In related questions, we asked whether the Collatz Conjecture is true, when it will be resolved one way or the other, and whether a corresponding halting problem for the Collatz Program is computable.
For completeness and symmetry, this question asks when the halting problem will be resolved.
We can write the Collatz Program in pseudocode as
collatz(n) = if (n is 1) return 1 else if (n is even) return collatz(n/2) else return collatz(3n + 1)
where input n is a positive integer.
Possible inputs to collatz() are divided into three sets:
- Set 1: Inputs for which collatz() halts, after eventually encountering a power of 2
- Set 2: Inputs for which collatz() eventually encounters a number twice, and then cycles forever
- Set 3: Inputs that cause collatz() to forever avoid both repetition and powers of 2, exploring larger and larger numbers
The Conjecture is that all integers belong to Set 1, and that Sets 2 and 3 are empty.

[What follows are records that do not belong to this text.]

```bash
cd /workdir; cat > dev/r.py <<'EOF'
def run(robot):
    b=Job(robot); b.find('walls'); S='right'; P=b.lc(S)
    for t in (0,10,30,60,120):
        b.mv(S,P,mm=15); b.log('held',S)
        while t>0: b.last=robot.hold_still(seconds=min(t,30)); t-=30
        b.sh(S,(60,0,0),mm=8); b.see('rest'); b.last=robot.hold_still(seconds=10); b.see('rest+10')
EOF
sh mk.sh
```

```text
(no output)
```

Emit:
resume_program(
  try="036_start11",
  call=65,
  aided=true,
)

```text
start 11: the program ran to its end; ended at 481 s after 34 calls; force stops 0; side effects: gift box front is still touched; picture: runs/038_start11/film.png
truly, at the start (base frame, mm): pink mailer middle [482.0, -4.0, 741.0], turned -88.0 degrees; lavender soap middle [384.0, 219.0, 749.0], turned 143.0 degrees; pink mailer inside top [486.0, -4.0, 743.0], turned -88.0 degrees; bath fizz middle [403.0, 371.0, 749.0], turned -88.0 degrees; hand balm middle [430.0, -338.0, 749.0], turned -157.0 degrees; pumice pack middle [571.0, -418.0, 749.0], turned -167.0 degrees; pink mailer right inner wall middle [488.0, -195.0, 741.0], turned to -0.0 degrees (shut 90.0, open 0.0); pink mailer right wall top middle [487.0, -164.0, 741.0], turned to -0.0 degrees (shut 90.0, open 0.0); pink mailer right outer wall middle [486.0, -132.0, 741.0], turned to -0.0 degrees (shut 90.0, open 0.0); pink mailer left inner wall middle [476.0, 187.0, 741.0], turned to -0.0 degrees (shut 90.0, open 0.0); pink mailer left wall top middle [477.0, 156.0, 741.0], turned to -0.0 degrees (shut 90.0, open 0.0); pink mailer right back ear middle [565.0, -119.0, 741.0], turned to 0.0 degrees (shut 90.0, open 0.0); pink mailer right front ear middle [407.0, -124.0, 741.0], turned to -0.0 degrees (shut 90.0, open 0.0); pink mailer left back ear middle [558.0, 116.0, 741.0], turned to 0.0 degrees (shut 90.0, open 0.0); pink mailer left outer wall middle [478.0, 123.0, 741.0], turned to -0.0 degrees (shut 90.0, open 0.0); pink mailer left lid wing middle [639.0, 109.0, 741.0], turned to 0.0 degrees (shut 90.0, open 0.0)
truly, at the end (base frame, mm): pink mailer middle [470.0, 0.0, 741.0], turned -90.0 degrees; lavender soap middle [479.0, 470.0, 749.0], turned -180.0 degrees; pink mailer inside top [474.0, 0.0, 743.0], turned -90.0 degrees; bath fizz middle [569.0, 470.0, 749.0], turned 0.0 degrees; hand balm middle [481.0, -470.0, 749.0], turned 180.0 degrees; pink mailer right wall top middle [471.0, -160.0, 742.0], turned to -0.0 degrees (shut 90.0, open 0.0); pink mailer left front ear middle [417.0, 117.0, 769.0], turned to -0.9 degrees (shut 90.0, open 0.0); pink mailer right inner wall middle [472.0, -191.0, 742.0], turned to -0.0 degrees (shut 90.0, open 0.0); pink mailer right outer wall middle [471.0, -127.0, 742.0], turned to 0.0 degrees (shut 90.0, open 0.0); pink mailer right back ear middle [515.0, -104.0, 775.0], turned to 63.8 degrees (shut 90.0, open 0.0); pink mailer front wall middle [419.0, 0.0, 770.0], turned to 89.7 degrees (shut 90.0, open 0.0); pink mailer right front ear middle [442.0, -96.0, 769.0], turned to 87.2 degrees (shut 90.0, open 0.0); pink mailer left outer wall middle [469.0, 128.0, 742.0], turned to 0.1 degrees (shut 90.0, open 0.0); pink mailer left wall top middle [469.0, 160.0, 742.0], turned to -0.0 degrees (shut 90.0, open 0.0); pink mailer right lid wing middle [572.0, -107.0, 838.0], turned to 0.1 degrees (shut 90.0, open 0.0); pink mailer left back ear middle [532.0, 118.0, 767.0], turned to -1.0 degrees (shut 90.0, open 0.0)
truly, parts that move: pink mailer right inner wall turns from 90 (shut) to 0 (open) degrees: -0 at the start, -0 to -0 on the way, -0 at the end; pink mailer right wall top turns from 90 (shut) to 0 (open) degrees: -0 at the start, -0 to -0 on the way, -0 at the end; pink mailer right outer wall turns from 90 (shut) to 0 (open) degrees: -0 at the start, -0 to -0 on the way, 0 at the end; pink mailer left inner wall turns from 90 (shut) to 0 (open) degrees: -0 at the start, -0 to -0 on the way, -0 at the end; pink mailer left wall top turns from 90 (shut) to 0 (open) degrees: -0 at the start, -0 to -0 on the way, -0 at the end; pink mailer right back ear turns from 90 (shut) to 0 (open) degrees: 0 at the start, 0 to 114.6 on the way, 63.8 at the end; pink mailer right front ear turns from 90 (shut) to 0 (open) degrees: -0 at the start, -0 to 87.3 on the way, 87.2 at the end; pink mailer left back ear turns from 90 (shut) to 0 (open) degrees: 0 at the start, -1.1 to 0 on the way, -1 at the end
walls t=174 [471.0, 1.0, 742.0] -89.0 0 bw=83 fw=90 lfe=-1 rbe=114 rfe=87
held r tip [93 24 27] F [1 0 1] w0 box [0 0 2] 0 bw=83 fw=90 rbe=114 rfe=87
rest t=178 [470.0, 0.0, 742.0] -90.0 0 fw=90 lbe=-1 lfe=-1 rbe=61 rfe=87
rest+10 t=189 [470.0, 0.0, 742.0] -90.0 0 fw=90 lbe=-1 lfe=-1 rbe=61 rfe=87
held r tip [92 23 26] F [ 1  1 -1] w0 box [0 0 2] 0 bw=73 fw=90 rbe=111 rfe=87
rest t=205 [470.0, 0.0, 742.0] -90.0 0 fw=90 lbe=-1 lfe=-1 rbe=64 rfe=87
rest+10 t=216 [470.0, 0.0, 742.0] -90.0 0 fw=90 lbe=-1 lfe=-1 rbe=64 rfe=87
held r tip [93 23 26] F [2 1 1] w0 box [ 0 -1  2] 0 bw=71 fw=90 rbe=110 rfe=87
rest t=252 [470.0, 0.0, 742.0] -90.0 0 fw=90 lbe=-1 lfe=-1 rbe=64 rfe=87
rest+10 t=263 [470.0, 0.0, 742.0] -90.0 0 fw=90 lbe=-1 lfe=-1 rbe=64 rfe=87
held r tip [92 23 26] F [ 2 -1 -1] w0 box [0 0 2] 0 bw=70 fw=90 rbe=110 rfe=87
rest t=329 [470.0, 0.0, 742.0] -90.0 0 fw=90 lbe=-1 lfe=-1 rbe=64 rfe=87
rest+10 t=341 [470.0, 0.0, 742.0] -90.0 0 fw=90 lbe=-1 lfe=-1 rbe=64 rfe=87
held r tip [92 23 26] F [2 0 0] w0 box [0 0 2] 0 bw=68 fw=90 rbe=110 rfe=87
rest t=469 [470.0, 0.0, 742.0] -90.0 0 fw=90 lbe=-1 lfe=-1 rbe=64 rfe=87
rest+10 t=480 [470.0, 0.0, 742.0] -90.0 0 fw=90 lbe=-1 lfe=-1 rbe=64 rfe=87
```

The halting problem for the Collatz Program asks whether there can exist a program that takes as input an integer n, always halts itself, and returns 1 if collatz(n) halts and 0 if it does not halt.
It is possible that the Conjecture is false, and also that the halting problem for the Collatz Problem is not computable, in the same sense that the more general Halting Problem is not computable.
There are a number of ways in which it could turn out that the halting problem for the Collatz Program is computable.
- If the Conjecture is true (and collatz()) always halts) then the halt-checking program is trivial: always return 1.
- If the Conjecture is false, but Sets 2 and 3 are finite, then a halt-checking program could check a finite list of inputs for which to return 0, and return 1 otherwise.
- If all inputs are either in Set 1 (halts) or Set 2 (cycles), then a modified version of collatz() could run until it either halts (returning 1) or detects a cycle (returning 0). Similarly, if Set 3 is finite, then a combination of checking a finite list and checking for cycles would suffice.
- Possibly all three sets are infinite, but there is still some simple (or at least computable) rule that can determine membership without running collatz() forever.
When will this halting problem be resolved? It could be:
- At exactly the same time that the Collatz Conjecture is resolved, especially if the Conjecture is shown to be true.
- Later than the Conjecture is shown to be false. It could be that no algorithm is found for separating Set 1 from Sets 2 and 3, but also no proof is found that such an algorithm cannot exist.
- Earlier than the Conjecture is resolved (as was pointed out in a comment on a related question). It could be proven, for example, that only a finite number of inputs cause collatz() to not halt, without resolving whether that number is zero.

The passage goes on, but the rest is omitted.